Ailleurs il dit encore : « Puisque j'ai parlé çà et là de Swedenborg, j'ajouterai ici à son sujet qu'assez souvent il porte une main destructive et trop téméraire sur le sens littéral, auquel il faut rarement déroger, mais le conserver au contraire. Malgré de grandes vérités qu'il a dites, il n'avait guère que l'esprit astral qui les lui a montrées, c'est pourquoi il y a aussi mêlé des erreurs. Il faut être élevé au domaine tout pur de la foi, pour ne voir et ne dire que la vérité sans mélange. Il était en Angleterre un certain Volston qui faisait main basse sur le littéral et allégorisait sans fin. » — « Ceux qui ne sont que théosophes ont tous des erreurs. Swedenborg en [page 326] est un exemple. » Il entend par théosophes « les Illuminés de la meilleure espèce ou du meilleur ordre, pour les distinguer de ces illuminations subalternes et douteuses de tous les degrés inférieurs, dans lesquels le diable peut insinuer des mélanges d'erreurs et de mensonges, et qu'on peut appeler visions astrales, imitant inférieurement et en analogie les visions surastrales et divines. » —. Ils ne sont que théosophes, en tant que n'ayant pas « reçu la vraie onction dont parle Saint Jean, n'étant pas vrais gnostiques, selon le mot des Saints Pères grecs (6), vrais mystiques, vraiment intérieurs, ils sont privés de la lumière infaillible de la foi obscure et nue. En conséquence du mélange d'erreurs et de vérités qu'ils renferment, les livres de Swedenborg et ceux de ce genre font bruit et spectacle; on les recherche, on lit, on est étonné. Beaucoup même d'incrédules qui en commencent la lecture dans l'intention de s'en moquer, au bout du compte viennent à soupçonner du vrai, et enfin, semblables au papillon, qui voltige longtemps [page 327] autour de la bougie, s'y prennent comme lui.
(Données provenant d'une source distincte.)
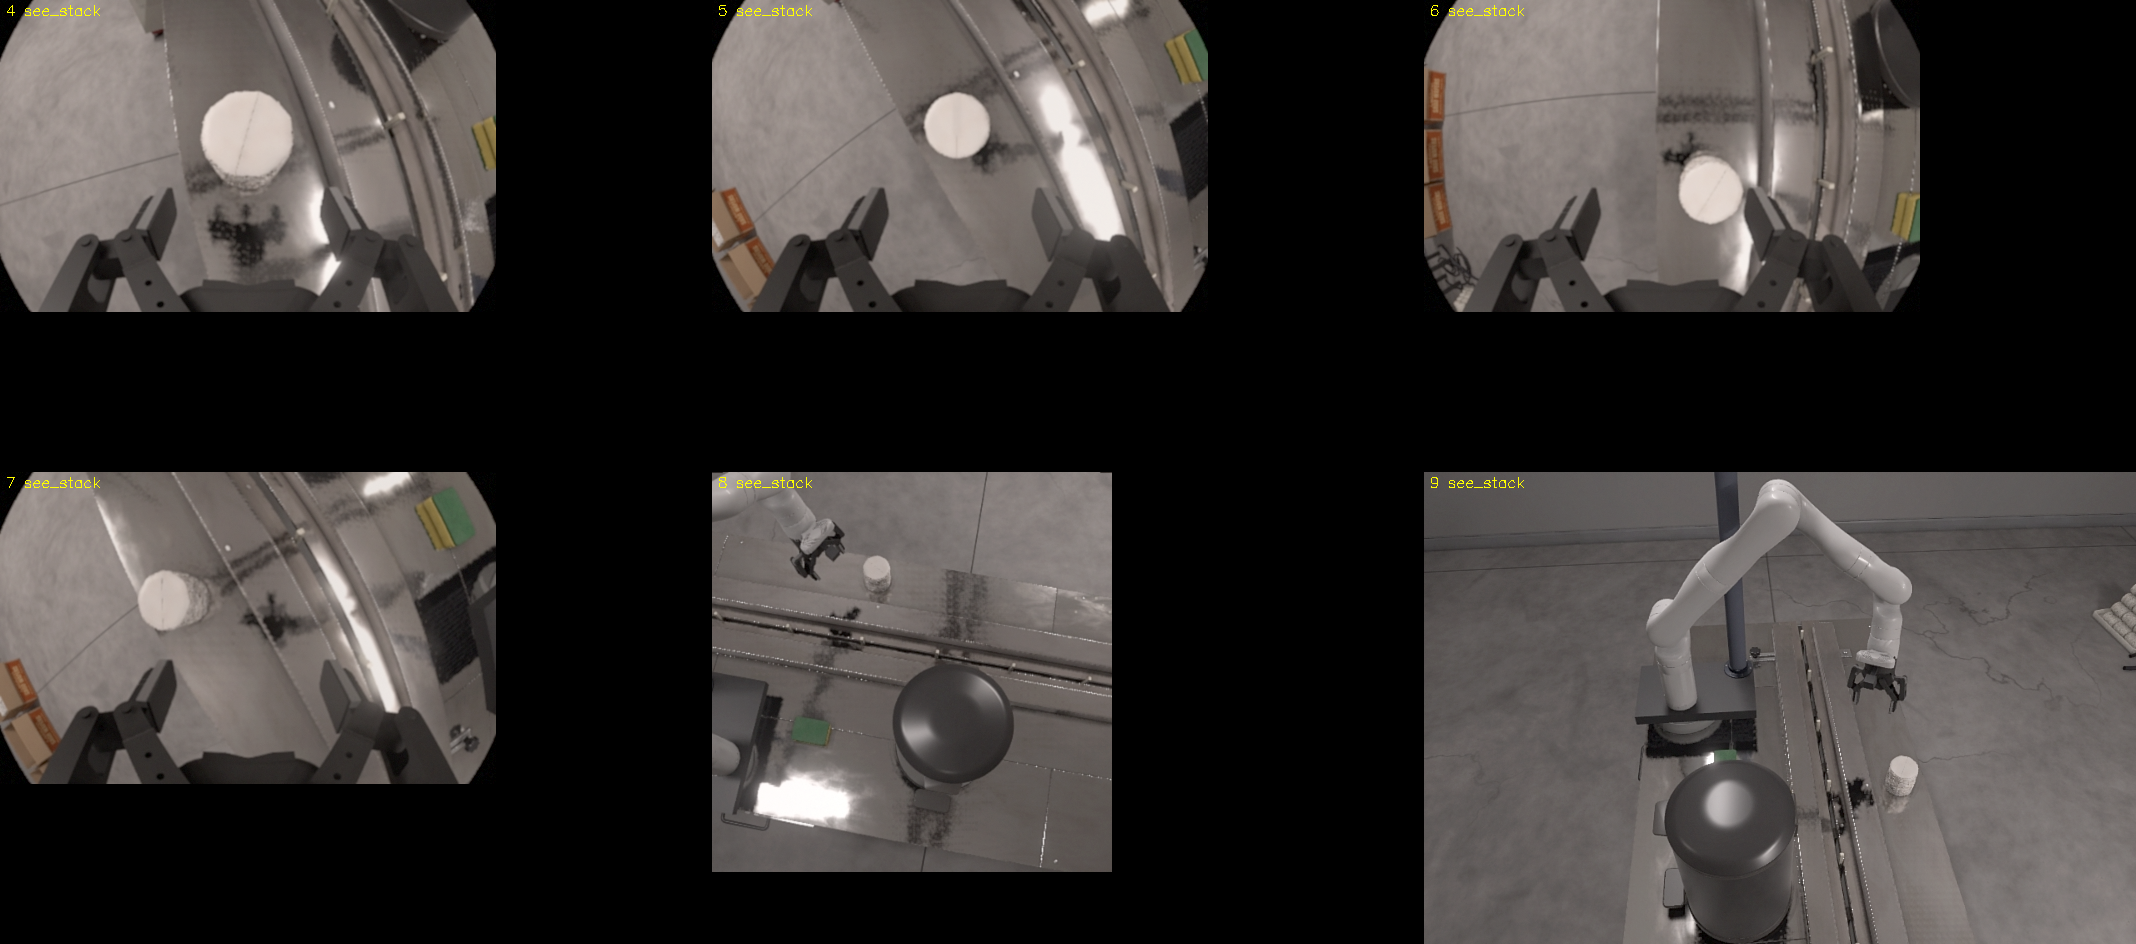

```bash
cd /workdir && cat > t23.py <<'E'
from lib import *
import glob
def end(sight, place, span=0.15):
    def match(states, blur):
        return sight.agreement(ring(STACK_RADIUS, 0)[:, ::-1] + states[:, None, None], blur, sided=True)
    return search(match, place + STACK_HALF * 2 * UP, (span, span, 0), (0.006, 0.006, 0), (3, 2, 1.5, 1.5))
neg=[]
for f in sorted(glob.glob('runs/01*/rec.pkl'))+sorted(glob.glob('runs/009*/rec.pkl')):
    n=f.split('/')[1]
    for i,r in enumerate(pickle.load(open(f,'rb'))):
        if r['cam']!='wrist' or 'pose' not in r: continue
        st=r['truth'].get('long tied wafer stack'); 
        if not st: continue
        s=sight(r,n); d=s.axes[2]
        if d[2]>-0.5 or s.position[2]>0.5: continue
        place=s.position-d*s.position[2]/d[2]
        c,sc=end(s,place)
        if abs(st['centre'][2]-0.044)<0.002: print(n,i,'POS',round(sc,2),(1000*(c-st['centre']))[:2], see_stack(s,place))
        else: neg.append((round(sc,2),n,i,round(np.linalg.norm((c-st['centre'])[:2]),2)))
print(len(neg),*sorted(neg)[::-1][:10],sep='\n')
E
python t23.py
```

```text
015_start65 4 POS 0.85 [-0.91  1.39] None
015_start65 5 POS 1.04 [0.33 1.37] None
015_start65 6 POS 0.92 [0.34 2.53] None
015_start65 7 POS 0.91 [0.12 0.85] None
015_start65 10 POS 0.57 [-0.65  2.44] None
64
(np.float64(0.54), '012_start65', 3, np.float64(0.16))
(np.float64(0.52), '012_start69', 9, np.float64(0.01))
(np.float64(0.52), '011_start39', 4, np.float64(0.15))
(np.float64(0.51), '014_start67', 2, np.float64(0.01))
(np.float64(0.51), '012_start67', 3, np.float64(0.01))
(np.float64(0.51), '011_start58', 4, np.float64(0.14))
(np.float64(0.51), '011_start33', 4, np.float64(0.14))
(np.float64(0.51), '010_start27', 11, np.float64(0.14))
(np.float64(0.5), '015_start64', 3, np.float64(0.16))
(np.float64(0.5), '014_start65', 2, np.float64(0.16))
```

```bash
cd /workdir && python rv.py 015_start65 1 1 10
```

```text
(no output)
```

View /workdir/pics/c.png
Voilà à peu près le seul bien que les meilleurs ou les moins mauvais de ces livres d'Illuminés peuvent faire. »

Ces remarques s'appliquaient sans doute aussi bien à Gichtel et à Jacob Böhme qu'à Swedenborg.

Notes

1. Philosophie divine, tome I, page 154, 158.
2. Philosophie divine, tome II, page 148.
3. Philosophie divine, tome I, page 195.
4. Philosophie divine, tome II, page 172.
5. Philosophie divine, tome II, page 285.
6. « Par ce mot de Gnostique, les Pères entendent le régénéré, et non les hérétiques qu'on a désignés plus tard sous ce nom. Il ne s'entend ici que du chrétien parfait et de la connaissance qu'il a reçue par la divine onction de l'Esprit, selon la définition donnée par Clément d'Alexandrie. » (Stromates, livre VII.) « La gnose, dit-il, est la perfection de l'homme en tant qu'homme ; elle s'accomplit par la science des choses divines ; et dans la vie, dans le discours, dans les manières, elle est uniforme et d'accord avec elle-même et avec le Verbe divin. Par elle la foi se perfectionne, et c'est par elle seule que le fidèle est parfait. Celui qui a la foi gnostique sait tout, il comprend tout, il pénètre par une sûre compréhension les choses sur lesquelles nous hésitons, parce que les choses que le Seigneur a dites sont claires et découvertes pour lui, entendant toutes choses d'une manière élevée et sûre. » (Philosophie chrétienne, tome II, page 125.)